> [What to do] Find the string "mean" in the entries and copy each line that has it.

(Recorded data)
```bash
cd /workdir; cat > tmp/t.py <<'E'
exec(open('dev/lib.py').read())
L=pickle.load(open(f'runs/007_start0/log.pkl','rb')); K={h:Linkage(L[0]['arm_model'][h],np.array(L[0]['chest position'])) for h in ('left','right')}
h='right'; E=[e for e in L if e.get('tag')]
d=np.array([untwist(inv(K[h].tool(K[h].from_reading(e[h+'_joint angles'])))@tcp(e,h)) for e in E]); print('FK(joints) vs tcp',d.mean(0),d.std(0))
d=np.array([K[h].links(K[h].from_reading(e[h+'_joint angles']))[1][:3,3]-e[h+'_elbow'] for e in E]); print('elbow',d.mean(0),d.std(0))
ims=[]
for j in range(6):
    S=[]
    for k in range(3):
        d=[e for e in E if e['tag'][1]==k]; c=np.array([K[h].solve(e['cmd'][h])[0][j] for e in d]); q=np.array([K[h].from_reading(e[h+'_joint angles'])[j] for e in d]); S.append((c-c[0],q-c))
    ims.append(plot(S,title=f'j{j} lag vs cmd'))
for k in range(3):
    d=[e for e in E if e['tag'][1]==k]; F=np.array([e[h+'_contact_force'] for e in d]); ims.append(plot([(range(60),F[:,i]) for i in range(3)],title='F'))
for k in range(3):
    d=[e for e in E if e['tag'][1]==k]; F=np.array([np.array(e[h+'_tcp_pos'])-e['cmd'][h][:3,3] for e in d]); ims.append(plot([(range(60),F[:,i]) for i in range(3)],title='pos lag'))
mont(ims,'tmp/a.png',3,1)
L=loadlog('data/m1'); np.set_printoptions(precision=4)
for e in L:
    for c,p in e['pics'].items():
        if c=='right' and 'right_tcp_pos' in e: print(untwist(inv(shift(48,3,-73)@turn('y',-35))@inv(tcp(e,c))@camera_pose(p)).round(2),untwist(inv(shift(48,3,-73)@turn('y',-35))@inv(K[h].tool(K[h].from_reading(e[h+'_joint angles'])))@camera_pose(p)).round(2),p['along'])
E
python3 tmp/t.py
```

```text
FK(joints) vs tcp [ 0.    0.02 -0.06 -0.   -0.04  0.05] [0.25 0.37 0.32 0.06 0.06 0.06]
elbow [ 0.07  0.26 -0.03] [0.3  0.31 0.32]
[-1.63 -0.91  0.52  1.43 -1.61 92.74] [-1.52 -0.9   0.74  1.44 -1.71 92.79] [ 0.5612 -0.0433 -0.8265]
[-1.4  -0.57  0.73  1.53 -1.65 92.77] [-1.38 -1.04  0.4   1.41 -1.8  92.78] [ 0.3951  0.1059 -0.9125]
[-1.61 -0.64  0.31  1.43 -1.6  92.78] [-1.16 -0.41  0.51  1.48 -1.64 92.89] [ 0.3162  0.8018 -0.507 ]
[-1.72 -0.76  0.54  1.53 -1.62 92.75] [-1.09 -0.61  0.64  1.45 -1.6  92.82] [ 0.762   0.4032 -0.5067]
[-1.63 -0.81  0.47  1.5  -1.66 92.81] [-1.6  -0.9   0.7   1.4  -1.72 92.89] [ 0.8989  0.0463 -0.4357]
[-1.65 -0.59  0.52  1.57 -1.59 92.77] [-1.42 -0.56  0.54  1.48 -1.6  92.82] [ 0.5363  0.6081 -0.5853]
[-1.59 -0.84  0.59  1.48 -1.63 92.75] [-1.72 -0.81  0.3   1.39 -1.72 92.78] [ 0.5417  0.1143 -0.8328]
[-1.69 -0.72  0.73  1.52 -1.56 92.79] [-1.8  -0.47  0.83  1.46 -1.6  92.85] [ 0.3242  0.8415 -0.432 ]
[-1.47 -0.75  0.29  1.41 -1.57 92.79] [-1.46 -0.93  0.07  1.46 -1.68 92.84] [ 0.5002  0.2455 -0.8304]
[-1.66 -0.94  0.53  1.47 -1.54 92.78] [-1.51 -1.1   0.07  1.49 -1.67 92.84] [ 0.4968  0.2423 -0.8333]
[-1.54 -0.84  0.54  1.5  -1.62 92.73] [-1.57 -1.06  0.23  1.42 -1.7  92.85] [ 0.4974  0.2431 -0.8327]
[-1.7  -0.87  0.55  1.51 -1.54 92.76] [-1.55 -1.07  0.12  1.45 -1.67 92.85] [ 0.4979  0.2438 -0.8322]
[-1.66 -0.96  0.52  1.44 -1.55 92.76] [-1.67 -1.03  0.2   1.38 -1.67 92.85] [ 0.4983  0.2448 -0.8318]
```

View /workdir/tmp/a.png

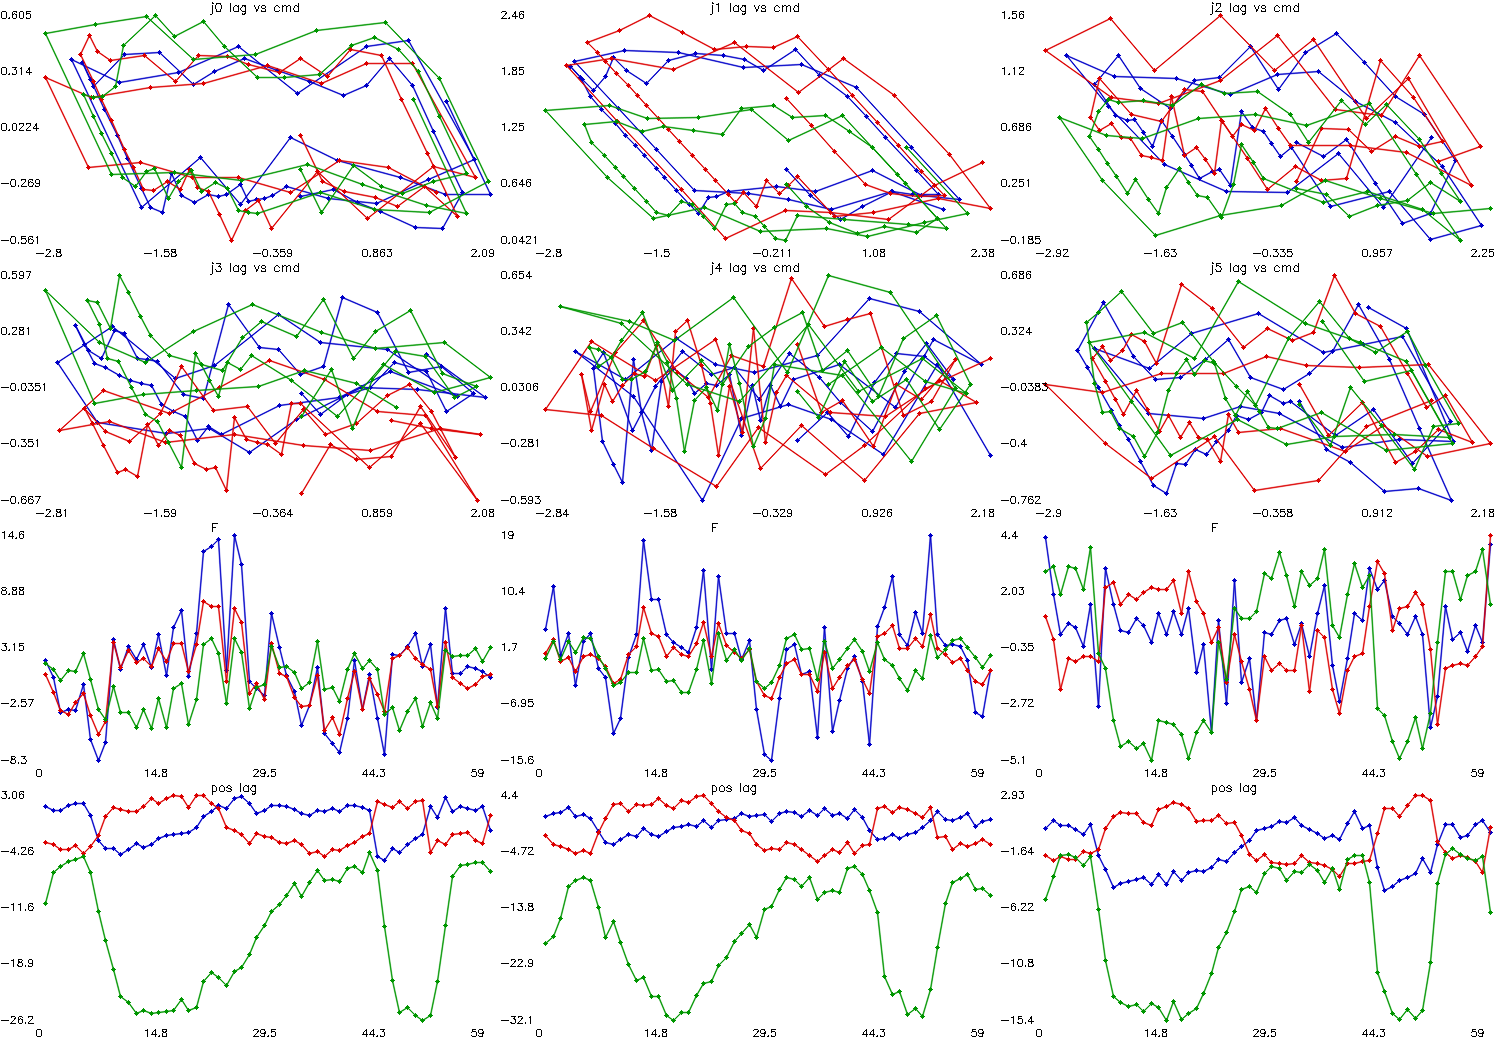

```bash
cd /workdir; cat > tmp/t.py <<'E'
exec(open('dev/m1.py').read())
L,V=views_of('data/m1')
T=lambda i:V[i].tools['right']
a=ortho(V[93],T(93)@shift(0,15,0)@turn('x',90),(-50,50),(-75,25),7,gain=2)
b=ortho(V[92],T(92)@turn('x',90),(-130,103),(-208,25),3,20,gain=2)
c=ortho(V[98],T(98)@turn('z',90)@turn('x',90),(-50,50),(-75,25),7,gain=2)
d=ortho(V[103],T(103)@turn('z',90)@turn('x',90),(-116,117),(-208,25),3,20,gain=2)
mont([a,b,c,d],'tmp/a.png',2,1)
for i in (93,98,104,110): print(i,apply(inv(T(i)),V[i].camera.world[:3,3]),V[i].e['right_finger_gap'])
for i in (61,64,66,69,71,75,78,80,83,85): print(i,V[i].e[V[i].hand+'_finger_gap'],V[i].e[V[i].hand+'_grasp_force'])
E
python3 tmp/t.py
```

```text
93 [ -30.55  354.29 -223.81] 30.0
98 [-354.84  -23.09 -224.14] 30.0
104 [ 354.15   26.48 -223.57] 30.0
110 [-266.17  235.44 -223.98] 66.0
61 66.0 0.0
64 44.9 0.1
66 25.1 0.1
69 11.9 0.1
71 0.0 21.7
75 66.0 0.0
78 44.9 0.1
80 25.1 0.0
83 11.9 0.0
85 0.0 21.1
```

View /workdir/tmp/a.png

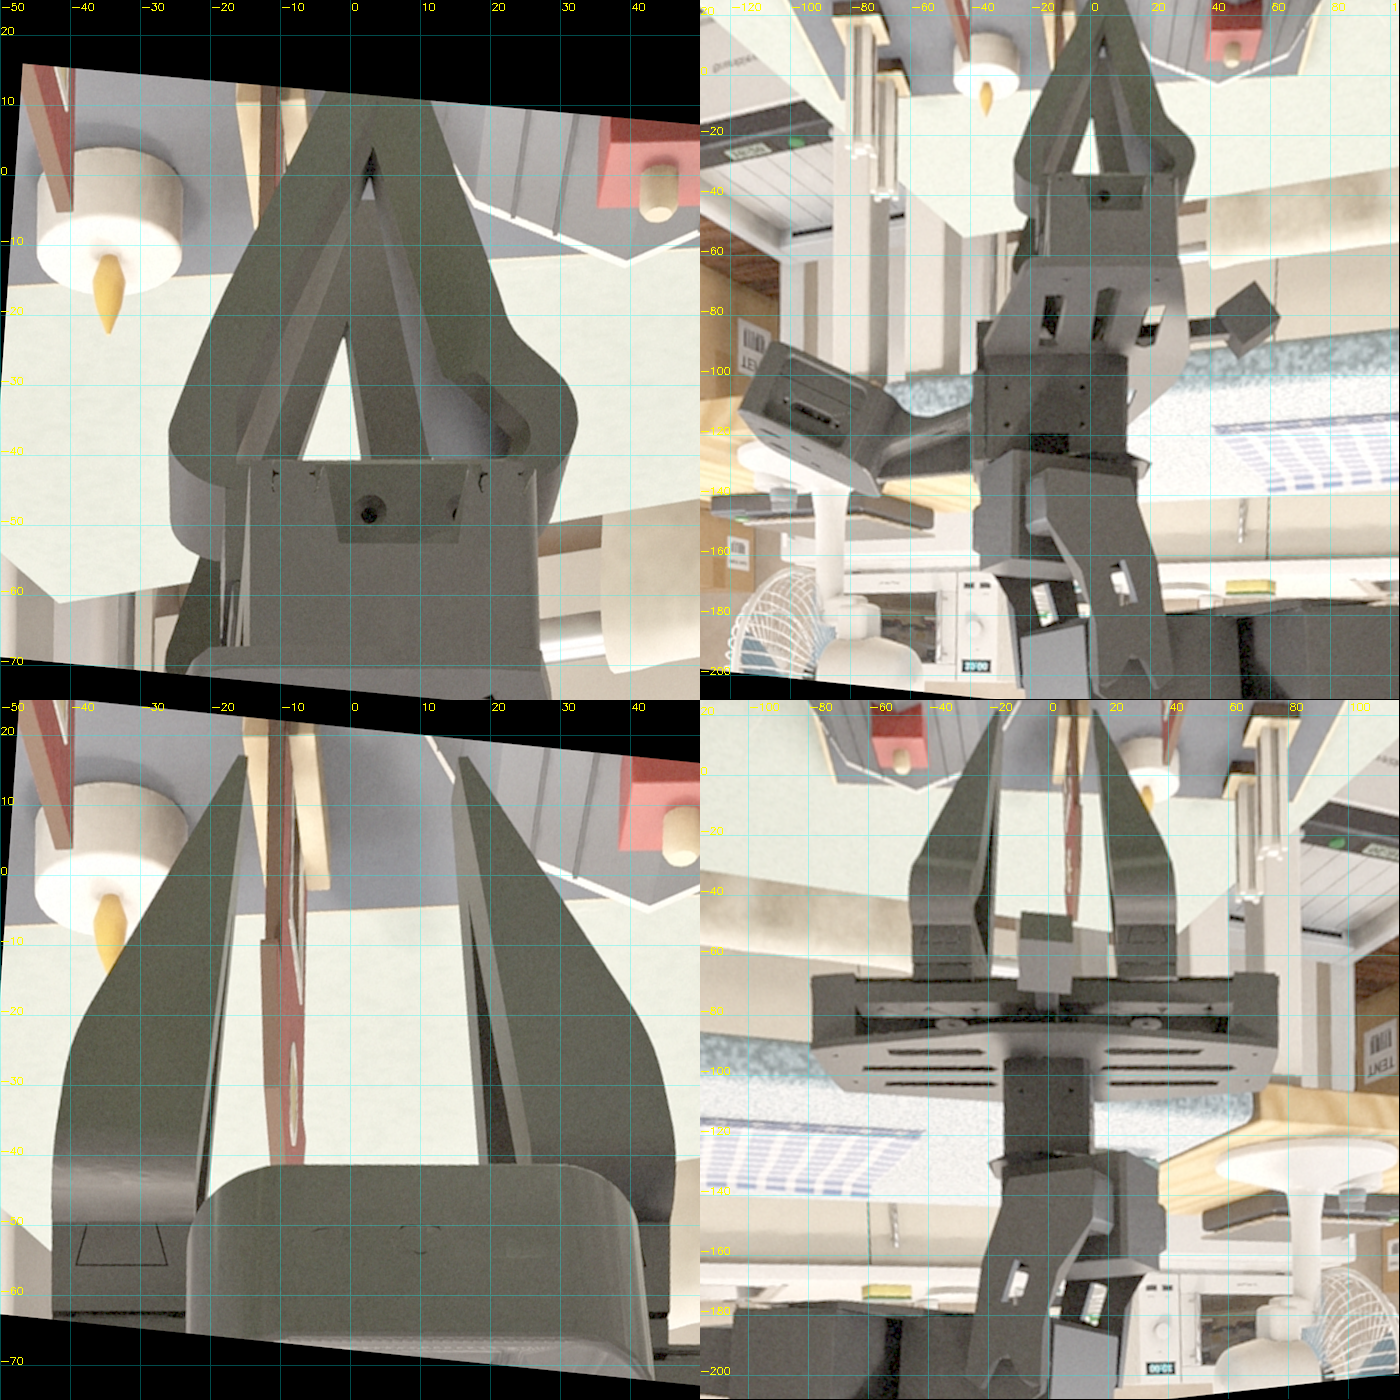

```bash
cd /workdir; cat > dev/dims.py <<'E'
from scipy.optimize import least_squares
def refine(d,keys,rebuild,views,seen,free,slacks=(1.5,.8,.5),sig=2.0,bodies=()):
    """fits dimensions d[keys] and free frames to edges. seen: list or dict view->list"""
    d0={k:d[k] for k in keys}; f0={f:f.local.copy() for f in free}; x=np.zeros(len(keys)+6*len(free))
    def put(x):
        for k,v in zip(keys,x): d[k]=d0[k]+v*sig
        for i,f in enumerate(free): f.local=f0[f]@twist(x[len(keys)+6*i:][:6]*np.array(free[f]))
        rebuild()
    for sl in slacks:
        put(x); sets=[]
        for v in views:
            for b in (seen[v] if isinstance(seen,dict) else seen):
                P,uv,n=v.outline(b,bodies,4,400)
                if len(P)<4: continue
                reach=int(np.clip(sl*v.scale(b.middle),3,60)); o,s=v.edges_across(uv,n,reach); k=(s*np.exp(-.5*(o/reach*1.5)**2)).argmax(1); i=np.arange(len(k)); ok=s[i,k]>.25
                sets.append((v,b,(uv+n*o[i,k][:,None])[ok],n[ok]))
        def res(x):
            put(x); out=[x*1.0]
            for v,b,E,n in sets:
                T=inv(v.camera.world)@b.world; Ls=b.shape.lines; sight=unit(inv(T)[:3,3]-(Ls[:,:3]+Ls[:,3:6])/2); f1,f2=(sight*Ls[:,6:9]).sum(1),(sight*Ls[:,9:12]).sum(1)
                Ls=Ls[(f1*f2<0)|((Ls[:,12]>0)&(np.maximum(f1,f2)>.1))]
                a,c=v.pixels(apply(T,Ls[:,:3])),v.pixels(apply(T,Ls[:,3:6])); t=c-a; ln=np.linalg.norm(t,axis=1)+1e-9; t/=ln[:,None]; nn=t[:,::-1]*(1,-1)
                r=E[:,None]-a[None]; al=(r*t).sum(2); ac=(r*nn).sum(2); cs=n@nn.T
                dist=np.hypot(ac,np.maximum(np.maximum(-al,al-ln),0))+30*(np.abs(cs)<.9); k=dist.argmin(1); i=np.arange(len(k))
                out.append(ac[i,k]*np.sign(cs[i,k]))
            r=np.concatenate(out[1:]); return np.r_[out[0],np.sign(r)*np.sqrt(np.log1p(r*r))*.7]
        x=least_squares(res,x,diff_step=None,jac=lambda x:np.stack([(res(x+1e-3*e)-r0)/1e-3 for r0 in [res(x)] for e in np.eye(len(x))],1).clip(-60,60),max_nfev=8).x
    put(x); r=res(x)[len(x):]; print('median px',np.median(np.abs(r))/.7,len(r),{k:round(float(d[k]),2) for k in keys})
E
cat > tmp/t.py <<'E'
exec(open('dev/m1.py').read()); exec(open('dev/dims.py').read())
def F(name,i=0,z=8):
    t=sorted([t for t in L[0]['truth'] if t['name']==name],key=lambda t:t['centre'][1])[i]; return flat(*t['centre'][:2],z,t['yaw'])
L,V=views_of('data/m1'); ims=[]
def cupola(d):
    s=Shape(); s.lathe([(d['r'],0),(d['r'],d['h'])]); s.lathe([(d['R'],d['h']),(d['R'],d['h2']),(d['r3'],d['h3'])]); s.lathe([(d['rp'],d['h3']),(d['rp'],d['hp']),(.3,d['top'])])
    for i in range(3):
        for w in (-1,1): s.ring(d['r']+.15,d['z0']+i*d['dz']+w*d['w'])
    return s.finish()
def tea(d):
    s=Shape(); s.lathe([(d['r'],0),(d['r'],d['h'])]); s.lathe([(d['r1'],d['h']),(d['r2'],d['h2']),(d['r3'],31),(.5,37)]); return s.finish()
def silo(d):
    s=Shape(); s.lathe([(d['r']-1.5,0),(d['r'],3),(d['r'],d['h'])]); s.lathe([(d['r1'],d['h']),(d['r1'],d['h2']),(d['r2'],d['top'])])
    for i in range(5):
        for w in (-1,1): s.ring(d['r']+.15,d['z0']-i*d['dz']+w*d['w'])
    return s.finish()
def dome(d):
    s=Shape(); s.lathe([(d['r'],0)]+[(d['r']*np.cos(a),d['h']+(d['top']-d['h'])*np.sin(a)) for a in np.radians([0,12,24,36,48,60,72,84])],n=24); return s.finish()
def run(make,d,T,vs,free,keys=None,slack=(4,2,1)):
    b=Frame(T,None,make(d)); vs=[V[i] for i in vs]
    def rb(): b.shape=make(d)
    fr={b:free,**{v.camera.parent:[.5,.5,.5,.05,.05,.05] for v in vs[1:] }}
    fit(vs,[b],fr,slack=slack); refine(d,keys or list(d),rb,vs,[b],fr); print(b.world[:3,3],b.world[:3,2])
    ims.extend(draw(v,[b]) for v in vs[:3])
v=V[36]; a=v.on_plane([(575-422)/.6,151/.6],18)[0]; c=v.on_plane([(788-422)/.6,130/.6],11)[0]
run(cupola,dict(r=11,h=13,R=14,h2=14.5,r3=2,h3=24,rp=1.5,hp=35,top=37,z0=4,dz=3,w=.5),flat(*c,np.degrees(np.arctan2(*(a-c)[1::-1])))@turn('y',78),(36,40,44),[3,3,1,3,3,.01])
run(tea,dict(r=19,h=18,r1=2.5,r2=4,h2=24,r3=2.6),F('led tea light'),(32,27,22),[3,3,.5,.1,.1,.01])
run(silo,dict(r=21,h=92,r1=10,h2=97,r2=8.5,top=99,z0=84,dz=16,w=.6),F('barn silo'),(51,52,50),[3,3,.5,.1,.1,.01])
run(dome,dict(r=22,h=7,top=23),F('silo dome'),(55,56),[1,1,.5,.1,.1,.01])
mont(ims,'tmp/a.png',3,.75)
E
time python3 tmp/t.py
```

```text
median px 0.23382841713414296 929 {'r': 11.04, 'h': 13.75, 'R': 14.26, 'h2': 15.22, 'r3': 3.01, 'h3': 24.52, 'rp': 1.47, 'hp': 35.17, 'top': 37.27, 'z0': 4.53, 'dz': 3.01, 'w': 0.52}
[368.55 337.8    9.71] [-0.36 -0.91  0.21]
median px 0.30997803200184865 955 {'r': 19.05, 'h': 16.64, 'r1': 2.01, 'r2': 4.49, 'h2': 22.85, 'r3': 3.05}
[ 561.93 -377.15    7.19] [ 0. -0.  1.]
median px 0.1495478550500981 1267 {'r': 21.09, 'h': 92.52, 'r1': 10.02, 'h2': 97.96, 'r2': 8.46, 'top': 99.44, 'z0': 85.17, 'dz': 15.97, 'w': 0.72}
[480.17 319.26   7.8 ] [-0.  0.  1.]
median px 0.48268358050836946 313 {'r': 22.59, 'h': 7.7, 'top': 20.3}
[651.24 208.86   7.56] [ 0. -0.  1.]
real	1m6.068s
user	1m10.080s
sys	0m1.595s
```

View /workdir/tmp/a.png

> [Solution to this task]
d=np.array([untwist(inv(K[h].tool(K[h].from_reading(e[h+'_joint angles'])))@tcp(e,h)) for e in E]); print('FK(joints) vs tcp',d.mean(0),d.std(0))
d=np.array([K[h].links(K[h].from_reading(e[h+'_joint angles']))[1][:3,3]-e[h+'_elbow'] for e in E]); print('elbow',d.mean(0),d.std(0))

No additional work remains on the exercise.